Thirty-five percent of respondents to our poll, running for the past three weeks on Facebook, said Tshibaka is the most admirable Alaskan. She was followed by Mat-Su Borough Mayor Edna DeVries, Rep.-elect Jamie Allard, Rep. David Eastman, and Rep. Mike Cronk. Other Alaskans were mentioned, including Dr. Anne Zink, Dr. Ilona Farr, Gov. Mike Dunleavy, Anchorage Mayor Dave Bronson and even Rep. Mary Peltola and Sen. Lisa Murkowski.

Tshibaka announced her campaign to run for U.S. Senate against Murkowski in March of 2021. She fought tirelessly working each and every day on the campaign trail, coming from a relatively unknown candidate to a major threat to the Murkowski dynasty.

Due to the new voting system that made it an open primary, Tshibaka was not able to become the Republican Party’s sole nominee on the November ballot, even though she had the Republican Party’s endorsement, and Murkowski was censured by the party.
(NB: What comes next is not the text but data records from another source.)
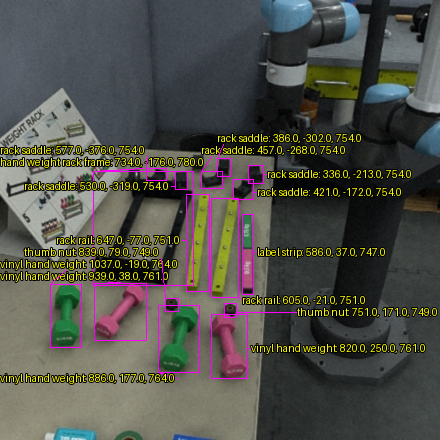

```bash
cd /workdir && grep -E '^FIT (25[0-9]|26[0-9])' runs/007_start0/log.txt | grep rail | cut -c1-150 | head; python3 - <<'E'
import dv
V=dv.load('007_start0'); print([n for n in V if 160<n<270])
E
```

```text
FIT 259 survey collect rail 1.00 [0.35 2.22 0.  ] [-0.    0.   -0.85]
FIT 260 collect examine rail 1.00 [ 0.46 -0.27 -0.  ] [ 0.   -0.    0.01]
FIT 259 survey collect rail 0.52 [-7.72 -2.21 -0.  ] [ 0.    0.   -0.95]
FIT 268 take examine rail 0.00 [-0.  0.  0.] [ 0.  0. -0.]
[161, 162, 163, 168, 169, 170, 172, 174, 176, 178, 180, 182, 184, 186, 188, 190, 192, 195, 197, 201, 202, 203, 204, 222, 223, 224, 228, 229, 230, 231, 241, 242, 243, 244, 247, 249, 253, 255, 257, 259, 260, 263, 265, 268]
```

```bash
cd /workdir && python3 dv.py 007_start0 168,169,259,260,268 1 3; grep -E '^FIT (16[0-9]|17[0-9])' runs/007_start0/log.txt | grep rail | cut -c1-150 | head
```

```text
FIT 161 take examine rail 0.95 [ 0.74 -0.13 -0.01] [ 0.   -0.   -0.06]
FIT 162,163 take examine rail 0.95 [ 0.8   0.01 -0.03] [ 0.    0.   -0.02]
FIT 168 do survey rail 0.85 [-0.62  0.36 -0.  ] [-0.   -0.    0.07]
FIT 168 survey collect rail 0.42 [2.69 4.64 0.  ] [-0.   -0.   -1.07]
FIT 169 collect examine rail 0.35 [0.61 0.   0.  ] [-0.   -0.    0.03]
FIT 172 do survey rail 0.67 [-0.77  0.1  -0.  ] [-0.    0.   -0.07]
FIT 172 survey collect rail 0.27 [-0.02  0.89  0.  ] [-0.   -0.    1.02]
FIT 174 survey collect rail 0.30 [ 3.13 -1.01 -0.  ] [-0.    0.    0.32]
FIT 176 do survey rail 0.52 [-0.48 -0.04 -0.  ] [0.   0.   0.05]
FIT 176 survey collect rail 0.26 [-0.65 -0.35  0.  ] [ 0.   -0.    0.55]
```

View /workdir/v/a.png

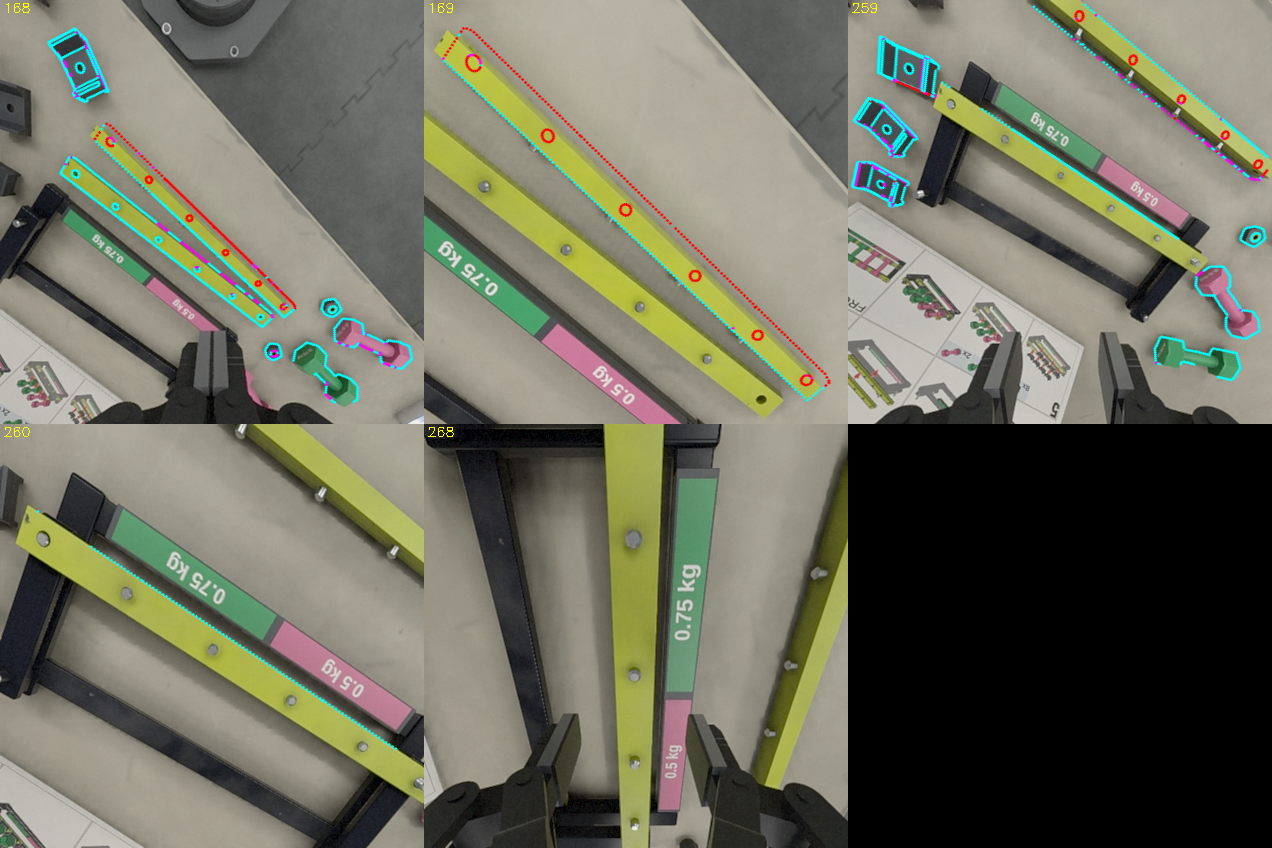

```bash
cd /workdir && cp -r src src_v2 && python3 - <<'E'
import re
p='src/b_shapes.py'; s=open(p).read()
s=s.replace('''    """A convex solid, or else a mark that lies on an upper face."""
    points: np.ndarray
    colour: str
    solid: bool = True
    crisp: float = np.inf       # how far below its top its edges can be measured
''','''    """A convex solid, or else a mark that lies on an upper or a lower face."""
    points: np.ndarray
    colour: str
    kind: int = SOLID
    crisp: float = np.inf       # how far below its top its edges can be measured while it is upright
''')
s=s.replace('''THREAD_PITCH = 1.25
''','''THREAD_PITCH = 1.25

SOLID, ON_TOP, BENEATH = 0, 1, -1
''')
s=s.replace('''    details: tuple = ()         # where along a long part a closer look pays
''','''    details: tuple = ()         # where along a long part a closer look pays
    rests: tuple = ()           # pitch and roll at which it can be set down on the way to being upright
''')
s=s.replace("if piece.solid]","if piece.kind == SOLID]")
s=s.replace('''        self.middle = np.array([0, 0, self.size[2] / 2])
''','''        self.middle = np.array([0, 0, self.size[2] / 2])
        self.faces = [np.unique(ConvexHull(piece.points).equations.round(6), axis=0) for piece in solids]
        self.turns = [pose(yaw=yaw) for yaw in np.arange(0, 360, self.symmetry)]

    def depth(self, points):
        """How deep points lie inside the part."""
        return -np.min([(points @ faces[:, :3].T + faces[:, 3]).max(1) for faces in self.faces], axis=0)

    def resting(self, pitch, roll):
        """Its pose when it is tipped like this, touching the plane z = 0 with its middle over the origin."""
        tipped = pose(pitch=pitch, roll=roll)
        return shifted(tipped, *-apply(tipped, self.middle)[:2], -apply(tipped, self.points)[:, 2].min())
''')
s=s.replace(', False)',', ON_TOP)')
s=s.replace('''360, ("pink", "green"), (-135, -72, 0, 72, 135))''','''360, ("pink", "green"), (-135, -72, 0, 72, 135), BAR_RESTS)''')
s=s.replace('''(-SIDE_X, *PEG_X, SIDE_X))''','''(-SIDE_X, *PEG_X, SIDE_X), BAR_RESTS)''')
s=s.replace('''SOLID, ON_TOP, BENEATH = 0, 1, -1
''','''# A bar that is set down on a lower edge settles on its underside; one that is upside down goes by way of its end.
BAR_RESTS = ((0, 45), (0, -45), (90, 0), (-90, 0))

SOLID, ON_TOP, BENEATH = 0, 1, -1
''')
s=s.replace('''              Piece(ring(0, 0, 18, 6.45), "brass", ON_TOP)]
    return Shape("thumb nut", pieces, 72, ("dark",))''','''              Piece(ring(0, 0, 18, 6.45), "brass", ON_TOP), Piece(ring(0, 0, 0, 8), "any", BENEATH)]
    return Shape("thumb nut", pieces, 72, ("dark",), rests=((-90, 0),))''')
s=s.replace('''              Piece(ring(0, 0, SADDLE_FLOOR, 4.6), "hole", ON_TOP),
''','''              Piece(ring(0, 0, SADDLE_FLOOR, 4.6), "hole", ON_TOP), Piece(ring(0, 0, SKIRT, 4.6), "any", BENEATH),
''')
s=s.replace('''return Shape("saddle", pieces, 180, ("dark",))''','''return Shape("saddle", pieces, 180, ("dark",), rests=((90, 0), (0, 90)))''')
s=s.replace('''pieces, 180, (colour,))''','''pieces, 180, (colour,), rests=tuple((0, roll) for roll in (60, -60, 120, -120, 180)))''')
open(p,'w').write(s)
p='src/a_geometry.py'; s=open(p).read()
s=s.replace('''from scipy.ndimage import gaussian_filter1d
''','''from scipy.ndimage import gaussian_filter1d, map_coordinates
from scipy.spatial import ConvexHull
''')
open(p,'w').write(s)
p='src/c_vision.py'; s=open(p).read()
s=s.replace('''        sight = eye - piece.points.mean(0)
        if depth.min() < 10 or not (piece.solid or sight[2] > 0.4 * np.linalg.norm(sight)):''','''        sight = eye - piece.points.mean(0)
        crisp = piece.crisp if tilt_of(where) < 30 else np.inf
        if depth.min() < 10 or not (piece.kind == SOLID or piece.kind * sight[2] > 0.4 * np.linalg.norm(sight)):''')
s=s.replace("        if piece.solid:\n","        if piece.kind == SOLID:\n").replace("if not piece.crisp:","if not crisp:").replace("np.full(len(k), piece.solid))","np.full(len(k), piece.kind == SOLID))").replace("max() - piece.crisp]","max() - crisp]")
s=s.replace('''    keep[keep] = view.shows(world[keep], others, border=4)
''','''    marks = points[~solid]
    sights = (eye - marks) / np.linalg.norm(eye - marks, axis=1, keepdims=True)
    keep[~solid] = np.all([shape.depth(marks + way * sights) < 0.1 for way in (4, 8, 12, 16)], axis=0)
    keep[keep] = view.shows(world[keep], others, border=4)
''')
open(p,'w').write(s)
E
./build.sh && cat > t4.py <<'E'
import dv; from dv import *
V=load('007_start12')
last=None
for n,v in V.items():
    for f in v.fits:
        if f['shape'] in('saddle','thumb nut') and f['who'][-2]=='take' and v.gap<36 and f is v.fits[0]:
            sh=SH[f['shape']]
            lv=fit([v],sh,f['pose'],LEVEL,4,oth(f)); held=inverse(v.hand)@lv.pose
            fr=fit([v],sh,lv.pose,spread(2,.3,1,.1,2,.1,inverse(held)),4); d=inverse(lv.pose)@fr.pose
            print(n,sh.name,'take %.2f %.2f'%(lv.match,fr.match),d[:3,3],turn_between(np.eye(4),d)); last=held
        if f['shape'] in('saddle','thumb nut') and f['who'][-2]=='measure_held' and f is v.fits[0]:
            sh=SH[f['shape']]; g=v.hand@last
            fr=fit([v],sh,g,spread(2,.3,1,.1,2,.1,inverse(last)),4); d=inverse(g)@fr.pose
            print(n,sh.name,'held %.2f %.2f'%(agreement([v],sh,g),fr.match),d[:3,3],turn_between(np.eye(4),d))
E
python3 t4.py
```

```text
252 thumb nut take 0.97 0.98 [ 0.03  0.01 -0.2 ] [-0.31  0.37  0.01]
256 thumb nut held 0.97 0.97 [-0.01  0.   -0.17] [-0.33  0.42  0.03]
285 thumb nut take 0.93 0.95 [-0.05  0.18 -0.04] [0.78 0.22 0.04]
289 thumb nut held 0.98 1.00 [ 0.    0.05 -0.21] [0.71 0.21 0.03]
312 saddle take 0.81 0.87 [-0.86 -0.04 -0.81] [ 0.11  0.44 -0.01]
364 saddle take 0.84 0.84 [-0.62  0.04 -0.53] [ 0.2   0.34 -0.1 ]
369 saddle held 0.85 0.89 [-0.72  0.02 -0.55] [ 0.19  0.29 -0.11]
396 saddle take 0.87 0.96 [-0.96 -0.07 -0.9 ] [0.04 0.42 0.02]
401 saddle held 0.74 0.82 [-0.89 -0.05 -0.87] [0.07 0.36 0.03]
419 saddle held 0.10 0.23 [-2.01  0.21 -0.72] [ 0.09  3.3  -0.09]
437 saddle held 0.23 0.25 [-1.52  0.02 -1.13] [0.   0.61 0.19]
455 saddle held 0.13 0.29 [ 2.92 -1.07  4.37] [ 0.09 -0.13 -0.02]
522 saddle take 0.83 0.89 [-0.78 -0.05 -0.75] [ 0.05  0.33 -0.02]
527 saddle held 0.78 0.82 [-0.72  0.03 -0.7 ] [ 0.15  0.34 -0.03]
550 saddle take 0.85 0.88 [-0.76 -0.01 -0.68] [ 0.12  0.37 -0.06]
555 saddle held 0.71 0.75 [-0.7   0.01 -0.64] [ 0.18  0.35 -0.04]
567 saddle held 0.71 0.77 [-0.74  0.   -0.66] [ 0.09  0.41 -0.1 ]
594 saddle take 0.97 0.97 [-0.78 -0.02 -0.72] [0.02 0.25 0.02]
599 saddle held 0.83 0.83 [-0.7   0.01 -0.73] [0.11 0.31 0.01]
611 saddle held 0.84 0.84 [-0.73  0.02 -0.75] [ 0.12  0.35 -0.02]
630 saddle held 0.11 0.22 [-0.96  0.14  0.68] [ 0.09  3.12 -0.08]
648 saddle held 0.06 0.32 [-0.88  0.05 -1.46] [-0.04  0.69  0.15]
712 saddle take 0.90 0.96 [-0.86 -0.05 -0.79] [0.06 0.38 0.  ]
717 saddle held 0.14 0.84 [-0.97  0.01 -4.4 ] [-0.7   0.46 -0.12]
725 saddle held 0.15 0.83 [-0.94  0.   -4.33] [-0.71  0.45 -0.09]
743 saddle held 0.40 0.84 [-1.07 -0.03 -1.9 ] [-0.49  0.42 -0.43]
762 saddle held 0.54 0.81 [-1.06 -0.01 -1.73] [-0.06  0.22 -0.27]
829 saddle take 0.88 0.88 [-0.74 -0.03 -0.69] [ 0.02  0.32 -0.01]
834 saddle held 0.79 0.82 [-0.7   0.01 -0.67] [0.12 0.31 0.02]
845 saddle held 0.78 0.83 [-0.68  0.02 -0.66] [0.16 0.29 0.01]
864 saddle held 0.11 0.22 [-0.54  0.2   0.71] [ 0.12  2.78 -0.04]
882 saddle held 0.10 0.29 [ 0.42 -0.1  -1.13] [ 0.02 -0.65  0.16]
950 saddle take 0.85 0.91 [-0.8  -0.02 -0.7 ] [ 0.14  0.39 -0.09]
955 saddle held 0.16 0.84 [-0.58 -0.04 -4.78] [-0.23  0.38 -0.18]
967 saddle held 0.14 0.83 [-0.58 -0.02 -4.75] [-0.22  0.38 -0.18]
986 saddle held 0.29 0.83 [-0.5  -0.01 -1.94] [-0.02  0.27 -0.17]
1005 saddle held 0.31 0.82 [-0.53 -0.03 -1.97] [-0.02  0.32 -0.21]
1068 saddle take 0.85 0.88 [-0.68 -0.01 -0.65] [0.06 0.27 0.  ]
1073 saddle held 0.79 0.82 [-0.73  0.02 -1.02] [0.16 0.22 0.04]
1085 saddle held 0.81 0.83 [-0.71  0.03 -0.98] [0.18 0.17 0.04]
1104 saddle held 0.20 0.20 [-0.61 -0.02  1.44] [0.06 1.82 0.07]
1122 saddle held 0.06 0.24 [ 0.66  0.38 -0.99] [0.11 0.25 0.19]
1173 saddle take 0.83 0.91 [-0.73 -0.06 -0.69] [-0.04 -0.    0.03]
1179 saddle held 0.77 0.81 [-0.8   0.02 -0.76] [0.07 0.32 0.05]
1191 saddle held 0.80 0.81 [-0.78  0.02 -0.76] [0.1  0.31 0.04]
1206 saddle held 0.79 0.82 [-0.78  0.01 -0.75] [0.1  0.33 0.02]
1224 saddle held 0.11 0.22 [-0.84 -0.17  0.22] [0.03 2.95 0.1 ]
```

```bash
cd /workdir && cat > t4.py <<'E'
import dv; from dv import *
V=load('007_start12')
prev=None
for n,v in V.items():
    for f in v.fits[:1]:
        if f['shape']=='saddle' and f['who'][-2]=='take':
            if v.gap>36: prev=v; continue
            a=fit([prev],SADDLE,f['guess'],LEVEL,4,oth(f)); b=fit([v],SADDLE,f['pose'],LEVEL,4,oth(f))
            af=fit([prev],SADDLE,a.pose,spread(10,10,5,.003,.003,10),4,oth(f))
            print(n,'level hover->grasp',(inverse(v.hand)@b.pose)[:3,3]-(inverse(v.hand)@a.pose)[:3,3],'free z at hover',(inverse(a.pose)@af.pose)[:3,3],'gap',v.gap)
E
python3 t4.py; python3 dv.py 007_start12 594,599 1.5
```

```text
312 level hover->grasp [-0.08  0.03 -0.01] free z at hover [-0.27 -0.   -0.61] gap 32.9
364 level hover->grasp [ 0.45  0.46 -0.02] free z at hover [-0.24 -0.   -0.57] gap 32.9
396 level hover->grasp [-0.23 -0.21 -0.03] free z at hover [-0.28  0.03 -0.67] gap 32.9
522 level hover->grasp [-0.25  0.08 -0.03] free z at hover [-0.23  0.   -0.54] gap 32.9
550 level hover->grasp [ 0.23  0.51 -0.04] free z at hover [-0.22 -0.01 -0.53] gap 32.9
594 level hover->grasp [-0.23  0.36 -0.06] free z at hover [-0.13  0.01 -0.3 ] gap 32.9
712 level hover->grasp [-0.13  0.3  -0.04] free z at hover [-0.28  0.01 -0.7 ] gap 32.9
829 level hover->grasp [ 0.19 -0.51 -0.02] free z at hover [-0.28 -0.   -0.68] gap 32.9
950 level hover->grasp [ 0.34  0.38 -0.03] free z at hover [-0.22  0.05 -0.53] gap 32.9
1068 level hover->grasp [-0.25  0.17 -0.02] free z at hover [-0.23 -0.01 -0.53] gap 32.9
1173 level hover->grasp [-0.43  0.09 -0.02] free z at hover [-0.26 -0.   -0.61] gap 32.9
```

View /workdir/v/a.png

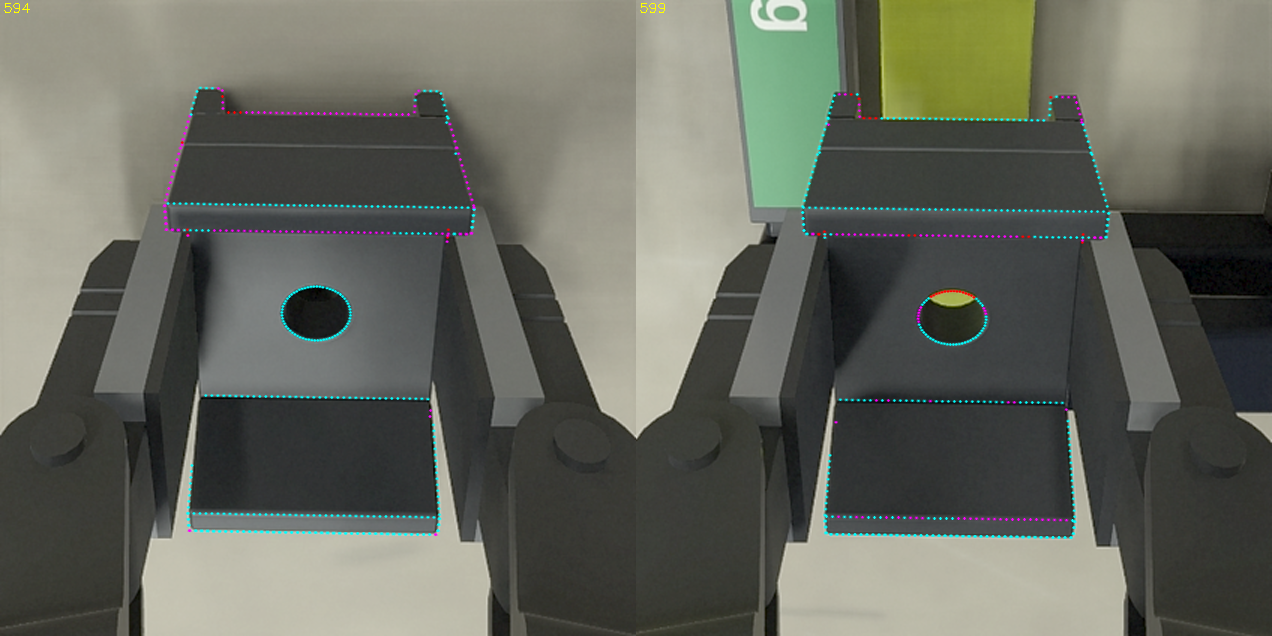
In the end, Murkowski won, and Tshibaka came in second — 117, 299 votes to Murkowski’s 135,972 — after Murkowski picked up nearly all of Democrat candidate Pat Chesbro’s second votes in ranked choice voting.

Tshibaka, born and raised in Alaska, left for college in Texas and then graduated from Harvard Law School. She went to work for the federal government as an inspector general, fighting fraud in government, and married and started a family before moving back to Alaska to join the administration of Gov. Mike Dunleavy. Two years later, she was running against Murkowski for the Senate.

The 2021 Alaskan of the Year was Jamie Allard, then an Anchorage Assemblyman and now heading to the Alaska Legislature as a representative for Eagle River.